Andrea's new job as pilot for Sky 10;  she recently left flying Trauma EMS as many of you know and loves the new job- I love the helicopter rides. This is a rally and fund-raiser for volunteer firefighters which we brought the helicopter to for the kids to have their pictures taken in. Believe me, the pre-flight check was extensive as they had turned every dial and flicked every switch!

As for the market.

I was just poking around looking at Index futures as they begin to trade tonight and while we have a long night ahead of us, after Friday's last post, CHANGES IN CHARACTER LEAD TO CHANGES IN TRENDS... when considering recent SKEW volatility, of course VIX's (custom indicator) buy signal and pinching Bollinger Bands and maybe most significantly Friday (not the SPX finally breaking below the 5-day moving average) and last week on the whole, was the HYG distribution leading to the near crash in High Yield Credit, I found the near term charts flying the same red flag as the macro probabilities...

For instance...

 As you probably know, I won't take any directional; trade unless at least the 5 min Index futures 3C chart confirms. Above is ES/SPX E-min futures with not only a negative divegrence, but a very clear negative in to Friday after the market was propped up for Black Friday.

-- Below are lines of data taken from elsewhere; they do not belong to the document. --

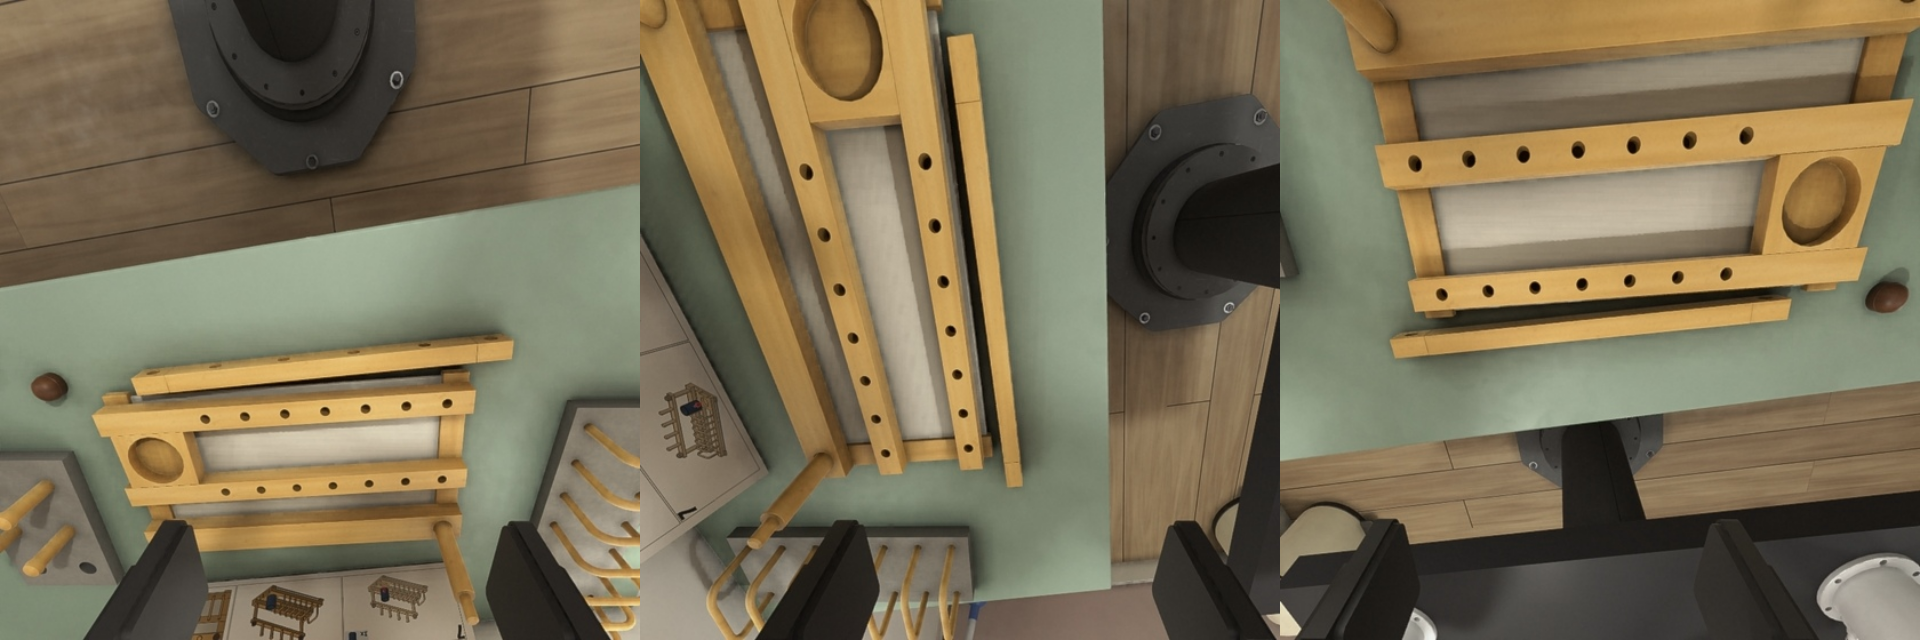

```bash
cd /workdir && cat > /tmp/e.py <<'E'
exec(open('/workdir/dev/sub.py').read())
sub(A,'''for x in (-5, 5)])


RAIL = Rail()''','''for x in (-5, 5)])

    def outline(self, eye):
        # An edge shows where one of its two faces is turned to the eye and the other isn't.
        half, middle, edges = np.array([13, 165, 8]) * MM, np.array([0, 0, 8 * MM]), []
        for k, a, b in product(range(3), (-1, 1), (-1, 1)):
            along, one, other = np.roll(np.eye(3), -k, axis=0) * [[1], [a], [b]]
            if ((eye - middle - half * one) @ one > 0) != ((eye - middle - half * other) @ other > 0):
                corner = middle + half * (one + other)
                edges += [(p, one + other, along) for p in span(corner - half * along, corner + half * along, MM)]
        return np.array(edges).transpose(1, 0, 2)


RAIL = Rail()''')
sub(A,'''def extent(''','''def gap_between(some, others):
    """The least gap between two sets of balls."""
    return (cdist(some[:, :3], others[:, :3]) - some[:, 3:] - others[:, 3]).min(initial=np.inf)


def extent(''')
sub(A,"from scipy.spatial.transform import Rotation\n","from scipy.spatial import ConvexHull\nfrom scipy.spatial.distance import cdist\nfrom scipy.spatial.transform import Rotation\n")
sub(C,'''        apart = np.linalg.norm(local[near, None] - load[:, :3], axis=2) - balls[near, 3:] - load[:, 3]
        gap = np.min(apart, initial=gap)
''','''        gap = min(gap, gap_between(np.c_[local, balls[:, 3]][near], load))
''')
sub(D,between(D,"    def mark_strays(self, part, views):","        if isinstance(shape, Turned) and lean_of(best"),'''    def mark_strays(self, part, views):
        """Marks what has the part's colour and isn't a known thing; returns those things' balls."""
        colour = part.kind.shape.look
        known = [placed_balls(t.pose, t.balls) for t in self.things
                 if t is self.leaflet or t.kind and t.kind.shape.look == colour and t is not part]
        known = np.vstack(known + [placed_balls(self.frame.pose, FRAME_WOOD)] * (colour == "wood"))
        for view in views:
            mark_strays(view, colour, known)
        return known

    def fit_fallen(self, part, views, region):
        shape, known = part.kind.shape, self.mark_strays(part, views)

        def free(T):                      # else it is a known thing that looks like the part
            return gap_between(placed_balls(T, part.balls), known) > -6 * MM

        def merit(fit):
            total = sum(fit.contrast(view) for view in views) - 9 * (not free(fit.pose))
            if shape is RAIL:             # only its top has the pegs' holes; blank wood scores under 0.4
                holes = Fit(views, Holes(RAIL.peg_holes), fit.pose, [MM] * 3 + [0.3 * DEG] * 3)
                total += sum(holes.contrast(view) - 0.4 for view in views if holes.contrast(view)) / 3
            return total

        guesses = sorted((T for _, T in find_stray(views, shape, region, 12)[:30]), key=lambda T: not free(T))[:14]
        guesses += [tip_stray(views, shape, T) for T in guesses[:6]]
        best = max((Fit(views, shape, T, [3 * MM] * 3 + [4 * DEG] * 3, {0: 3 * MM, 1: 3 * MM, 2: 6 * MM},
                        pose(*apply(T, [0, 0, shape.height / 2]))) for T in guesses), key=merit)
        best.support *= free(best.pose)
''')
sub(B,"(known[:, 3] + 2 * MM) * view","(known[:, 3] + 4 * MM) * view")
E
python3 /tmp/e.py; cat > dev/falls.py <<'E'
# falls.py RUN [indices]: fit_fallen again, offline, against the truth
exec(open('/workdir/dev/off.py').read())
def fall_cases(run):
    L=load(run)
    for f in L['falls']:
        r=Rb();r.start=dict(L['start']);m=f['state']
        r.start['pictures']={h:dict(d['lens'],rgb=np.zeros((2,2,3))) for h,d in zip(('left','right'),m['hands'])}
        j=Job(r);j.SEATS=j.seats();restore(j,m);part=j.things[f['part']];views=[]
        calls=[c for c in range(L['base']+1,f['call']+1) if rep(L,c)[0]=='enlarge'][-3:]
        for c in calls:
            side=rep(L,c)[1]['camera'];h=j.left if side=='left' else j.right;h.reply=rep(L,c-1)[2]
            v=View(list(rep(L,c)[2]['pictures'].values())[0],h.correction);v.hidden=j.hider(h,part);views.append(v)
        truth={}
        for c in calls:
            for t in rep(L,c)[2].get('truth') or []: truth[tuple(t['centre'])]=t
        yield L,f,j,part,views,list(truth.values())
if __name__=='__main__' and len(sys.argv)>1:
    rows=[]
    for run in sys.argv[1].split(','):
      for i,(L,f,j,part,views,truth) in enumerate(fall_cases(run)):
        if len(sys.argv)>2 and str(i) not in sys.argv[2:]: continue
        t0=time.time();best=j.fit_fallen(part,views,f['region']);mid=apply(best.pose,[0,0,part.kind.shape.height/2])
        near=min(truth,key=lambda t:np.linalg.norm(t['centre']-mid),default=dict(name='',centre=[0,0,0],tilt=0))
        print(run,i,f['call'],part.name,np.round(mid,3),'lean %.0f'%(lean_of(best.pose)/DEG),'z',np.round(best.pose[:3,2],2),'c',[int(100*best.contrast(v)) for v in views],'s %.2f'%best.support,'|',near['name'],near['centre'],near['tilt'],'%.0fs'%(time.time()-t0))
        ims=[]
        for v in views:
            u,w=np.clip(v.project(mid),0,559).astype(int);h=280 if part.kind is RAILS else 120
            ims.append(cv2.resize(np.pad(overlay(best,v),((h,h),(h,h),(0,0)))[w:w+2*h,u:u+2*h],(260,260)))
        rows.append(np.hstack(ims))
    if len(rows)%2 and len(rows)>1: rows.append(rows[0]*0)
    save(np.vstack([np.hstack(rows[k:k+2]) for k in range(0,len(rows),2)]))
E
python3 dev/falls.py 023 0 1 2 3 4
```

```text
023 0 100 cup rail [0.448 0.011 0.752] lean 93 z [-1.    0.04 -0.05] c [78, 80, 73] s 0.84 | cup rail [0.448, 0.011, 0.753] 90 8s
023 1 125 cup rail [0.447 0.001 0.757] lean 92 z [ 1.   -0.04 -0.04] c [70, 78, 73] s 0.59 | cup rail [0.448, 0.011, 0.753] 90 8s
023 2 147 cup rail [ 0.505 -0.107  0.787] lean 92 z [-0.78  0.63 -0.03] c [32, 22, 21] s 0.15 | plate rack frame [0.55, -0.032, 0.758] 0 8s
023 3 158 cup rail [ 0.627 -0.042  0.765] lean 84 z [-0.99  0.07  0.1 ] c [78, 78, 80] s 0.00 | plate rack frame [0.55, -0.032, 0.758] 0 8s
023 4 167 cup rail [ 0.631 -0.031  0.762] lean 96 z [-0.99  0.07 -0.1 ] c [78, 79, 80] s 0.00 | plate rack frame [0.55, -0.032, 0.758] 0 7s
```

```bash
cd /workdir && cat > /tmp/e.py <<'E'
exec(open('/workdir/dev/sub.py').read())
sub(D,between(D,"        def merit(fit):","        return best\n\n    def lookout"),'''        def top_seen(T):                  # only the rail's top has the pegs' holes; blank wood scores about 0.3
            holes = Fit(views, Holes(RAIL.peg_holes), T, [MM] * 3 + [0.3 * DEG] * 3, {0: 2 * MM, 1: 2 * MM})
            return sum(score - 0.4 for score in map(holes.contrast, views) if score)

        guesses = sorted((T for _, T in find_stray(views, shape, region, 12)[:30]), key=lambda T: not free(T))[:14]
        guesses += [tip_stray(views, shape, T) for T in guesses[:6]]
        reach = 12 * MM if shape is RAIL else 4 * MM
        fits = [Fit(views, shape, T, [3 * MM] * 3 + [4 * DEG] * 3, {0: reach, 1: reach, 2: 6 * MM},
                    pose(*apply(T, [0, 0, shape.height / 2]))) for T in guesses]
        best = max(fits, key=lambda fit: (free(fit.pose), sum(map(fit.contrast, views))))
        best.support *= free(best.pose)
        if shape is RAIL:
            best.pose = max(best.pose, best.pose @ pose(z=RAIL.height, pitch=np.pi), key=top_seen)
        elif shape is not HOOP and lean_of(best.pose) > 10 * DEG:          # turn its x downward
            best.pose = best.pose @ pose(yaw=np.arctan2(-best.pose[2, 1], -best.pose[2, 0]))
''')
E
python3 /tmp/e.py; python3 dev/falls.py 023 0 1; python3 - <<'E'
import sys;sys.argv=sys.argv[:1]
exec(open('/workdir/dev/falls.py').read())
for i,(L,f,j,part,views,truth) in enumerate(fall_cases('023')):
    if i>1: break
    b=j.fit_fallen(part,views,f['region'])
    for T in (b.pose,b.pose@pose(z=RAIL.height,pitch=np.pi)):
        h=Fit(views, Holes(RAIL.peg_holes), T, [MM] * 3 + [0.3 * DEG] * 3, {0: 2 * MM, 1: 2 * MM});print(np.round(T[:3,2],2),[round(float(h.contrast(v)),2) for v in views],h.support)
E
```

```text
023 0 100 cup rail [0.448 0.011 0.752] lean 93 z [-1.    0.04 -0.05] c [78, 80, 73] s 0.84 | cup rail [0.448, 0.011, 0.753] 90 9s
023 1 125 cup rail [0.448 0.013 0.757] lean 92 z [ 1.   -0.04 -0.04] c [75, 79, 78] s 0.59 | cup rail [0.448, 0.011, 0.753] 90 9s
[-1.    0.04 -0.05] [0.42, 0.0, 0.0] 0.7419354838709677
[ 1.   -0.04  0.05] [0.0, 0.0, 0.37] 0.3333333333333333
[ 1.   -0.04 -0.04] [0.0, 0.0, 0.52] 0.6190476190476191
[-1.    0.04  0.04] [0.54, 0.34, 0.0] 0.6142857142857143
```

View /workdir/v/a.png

While most citizens aren't going to understand PMI's, ISM, Initial Claims, Non-Farm Payrolls, etc...they will understand the radio on the way home from work saying something like, "The Dow closed red today" or the "Dow Closed down 200 points today".


This is the 5 min NQ/NASDAQ 100 Futures 3C chart, it too shows the same negative 3C divegrence as ES above and quite specifically in to the end of the week, just as it seemed that HYG's support of the market was also over on distribution through the week and a sharp decline on Friday.

 HYG's (light blue) perfect support of the SPX (green) after accumulation on the 19th and then distribution in to the move higher in HYG as HYG up and VXX down is all that's needed tp activate the SPY Arbitrage lever and HYG alone is often used to lever the market.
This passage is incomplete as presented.